When Larcher left, a few minutes later, he was so far under the spell of the newcomer's amiability that he felt as if their acquaintance were considerably older than three-quarters of an hour.

Nevertheless, he kept ransacking his memory for the circumstances in which he had before heard the name of Turl. To be sure, this Turl might not be the Turl whose name he had heard; but the fact that he had heard the name, and the coincidences in his observation of the man himself, made the question perpetually insistent. He sought out Barry Tompkins, and asked, “Did you ever mention to me a man named Turl?”

“Never in a state of consciousness,” was Tompkins's reply; and an equally negative answer came from everybody else to whom Larcher put the query that day.

He thought of friend after friend until it came Murray Davenport's turn in his mental review.
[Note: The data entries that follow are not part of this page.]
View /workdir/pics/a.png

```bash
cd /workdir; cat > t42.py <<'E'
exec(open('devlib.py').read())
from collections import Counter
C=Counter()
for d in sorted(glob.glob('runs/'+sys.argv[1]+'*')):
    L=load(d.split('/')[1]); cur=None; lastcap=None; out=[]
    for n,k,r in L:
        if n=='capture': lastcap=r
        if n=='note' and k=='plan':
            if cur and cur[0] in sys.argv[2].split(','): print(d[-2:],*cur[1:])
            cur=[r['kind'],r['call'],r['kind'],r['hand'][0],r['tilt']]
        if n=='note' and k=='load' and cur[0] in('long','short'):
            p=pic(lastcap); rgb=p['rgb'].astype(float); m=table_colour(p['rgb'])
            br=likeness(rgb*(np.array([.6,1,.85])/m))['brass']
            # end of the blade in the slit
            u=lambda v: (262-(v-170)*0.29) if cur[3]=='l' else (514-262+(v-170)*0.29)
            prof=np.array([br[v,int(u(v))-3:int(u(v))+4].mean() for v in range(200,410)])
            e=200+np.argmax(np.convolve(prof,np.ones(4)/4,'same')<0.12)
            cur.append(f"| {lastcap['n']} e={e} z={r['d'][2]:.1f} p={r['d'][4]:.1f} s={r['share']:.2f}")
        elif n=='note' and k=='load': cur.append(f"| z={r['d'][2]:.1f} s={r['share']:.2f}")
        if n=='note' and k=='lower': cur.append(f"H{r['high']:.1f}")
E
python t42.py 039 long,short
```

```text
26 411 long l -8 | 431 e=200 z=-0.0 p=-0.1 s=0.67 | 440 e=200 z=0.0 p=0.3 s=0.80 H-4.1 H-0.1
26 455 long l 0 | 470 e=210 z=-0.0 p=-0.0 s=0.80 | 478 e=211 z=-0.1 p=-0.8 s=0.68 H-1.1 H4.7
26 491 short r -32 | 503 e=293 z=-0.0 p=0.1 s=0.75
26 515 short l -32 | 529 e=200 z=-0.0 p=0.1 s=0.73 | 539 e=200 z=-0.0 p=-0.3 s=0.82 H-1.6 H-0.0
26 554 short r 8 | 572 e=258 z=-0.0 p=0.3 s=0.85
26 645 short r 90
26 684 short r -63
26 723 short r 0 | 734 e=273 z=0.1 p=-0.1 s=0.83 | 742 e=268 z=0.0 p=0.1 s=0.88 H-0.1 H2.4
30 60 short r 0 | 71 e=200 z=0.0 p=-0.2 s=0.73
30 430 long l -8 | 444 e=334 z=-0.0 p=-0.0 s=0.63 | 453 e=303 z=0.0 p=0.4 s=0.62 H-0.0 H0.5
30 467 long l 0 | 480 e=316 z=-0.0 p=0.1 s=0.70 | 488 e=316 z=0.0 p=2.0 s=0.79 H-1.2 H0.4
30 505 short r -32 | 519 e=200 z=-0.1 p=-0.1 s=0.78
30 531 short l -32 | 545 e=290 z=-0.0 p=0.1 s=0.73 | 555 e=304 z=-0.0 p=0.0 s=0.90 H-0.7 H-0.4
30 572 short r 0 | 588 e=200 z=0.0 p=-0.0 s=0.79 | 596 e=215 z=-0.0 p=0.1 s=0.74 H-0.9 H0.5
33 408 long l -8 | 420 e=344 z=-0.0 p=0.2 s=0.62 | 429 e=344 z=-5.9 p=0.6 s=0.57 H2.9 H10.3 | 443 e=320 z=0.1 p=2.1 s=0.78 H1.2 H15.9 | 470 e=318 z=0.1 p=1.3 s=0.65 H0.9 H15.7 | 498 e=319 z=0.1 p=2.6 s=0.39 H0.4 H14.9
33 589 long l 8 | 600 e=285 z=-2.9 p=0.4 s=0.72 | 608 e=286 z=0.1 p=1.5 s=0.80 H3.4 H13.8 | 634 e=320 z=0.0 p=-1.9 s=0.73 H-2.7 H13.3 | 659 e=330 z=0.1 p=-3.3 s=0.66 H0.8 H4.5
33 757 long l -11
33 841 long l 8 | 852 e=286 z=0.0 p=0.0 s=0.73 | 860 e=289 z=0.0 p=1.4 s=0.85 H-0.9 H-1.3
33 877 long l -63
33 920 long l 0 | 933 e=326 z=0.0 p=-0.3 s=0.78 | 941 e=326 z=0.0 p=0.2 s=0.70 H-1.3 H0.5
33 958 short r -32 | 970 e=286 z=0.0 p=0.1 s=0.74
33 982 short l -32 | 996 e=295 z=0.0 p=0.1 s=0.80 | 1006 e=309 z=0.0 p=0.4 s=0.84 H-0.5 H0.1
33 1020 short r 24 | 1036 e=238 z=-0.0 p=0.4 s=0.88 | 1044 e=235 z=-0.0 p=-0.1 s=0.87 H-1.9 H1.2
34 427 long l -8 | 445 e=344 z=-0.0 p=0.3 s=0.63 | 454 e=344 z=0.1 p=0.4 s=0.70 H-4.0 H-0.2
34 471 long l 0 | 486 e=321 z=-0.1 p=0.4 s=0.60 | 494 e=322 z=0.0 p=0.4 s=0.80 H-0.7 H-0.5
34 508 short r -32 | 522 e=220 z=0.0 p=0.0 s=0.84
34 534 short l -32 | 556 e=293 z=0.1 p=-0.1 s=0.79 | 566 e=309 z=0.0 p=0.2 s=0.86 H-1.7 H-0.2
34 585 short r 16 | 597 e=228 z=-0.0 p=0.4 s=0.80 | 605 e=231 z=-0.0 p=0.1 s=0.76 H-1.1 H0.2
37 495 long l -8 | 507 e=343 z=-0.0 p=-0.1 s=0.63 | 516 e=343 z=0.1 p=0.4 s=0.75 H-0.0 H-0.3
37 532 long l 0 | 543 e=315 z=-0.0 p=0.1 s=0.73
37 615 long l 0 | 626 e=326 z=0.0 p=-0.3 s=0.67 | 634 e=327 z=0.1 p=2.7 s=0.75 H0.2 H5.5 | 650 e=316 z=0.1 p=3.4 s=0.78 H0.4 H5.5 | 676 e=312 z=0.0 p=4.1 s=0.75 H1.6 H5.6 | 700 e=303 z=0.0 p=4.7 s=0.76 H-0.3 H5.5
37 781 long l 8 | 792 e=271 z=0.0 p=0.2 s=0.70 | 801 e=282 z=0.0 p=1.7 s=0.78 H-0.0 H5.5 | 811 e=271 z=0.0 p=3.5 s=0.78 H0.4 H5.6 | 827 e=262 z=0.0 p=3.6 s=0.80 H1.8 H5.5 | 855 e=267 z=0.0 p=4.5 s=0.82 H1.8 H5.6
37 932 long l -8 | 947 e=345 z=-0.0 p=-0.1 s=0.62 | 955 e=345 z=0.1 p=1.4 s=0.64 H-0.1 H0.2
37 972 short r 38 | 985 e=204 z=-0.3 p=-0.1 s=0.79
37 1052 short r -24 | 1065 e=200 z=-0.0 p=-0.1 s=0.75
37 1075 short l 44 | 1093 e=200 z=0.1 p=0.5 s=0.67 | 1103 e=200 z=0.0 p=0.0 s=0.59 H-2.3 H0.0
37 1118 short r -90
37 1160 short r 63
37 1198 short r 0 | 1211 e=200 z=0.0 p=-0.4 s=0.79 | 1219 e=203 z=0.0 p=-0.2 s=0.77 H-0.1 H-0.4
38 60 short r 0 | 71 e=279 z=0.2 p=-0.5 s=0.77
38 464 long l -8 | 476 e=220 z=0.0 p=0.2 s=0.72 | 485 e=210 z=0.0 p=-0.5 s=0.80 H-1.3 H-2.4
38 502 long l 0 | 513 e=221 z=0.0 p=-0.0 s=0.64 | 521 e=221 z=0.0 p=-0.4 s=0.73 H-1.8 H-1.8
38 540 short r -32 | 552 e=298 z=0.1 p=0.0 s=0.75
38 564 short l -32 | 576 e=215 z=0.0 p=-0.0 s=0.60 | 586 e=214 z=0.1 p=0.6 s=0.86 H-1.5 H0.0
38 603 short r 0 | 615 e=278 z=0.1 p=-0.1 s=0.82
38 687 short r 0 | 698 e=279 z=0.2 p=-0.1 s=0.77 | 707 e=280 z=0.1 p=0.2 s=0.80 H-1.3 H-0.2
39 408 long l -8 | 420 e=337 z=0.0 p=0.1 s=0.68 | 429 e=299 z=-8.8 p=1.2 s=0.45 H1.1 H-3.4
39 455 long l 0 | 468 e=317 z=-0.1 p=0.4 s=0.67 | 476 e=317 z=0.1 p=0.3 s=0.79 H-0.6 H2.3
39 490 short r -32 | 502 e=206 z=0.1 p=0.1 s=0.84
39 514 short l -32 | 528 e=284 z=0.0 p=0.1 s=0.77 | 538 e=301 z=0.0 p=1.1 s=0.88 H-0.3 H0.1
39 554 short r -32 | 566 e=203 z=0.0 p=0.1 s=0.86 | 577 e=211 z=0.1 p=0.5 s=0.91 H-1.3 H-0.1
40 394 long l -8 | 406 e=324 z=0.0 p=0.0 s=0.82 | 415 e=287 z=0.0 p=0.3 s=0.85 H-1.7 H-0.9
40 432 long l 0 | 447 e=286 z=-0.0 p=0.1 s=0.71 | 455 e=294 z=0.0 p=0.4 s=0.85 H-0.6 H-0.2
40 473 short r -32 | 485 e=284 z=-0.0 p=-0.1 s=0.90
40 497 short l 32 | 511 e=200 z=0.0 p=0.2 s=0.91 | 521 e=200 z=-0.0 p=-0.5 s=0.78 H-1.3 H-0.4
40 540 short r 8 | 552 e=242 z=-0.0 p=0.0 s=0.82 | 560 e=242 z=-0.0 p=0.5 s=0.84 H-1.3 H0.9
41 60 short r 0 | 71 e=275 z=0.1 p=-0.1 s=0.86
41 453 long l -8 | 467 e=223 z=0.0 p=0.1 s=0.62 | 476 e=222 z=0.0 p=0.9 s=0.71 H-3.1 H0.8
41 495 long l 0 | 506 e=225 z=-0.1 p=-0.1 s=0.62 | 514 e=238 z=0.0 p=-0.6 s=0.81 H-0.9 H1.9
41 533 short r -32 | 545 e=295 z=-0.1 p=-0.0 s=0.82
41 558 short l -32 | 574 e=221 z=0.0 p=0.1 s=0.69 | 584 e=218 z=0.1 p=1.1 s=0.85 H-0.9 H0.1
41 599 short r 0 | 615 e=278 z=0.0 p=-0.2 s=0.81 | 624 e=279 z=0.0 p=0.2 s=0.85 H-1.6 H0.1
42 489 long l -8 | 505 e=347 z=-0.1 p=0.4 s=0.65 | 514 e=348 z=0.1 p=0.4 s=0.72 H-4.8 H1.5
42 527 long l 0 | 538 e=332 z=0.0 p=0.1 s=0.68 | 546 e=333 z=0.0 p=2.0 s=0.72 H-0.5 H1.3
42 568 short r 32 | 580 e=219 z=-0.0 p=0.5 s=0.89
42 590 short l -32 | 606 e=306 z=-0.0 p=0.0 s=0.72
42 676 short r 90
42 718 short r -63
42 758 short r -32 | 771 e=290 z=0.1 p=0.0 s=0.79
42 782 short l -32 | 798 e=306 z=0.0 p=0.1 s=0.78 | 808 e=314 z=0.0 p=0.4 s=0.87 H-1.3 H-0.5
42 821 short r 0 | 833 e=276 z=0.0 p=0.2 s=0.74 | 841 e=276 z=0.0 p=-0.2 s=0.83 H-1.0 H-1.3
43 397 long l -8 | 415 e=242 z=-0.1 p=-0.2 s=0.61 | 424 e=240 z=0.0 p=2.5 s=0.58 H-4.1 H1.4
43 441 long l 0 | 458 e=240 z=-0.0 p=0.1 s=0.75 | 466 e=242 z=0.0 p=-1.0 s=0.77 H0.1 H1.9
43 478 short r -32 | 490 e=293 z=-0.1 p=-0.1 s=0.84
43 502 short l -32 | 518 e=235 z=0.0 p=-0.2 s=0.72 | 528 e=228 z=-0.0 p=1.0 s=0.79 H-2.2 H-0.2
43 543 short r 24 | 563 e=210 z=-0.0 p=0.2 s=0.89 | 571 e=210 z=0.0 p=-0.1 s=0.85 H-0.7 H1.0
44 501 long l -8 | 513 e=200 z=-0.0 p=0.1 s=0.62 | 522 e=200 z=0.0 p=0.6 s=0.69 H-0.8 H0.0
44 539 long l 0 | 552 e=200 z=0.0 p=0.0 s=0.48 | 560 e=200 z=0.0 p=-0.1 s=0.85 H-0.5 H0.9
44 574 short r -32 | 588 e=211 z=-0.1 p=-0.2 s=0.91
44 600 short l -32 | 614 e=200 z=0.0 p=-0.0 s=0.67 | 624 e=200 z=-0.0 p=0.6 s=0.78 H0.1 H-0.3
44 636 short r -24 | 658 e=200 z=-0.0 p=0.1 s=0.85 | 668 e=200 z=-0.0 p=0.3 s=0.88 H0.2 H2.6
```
He had a momentary feeling that the search was warm here; but the feeling succumbed to the consideration that Davenport had never much to say about acquaintances. Davenport seemed to have put friendship behind him, unless that which existed between him and Larcher could be called friendship; his talk was not often of any individual person.

“Well,” thought Larcher, “when Mr. Turl comes to see me, I shall find, out whether there's anybody we both know. If there is, I shall learn more of Mr. Turl. Then light may be thrown on his haunting my steps for three days, and subsequently turning up in the rooms of people I visit.”

The arrival of Mr. Turl, at the appointed hour the next afternoon, instantly put to rout all doubts of his being other than he seemed. In the man's agreeable presence, Larcher felt that to imagine the coincidences anything but coincidences was absurd.

The two young men were soon bending over the book of engravings, which lay on a table. Turl pointed out beauties of detail which Larcher had never observed.

“You talk like an artist,” said Larcher.

“I have dabbled a little,” was the reply. “I believe I can draw, when put to it.”

“You ought to be put to it occasionally, then.”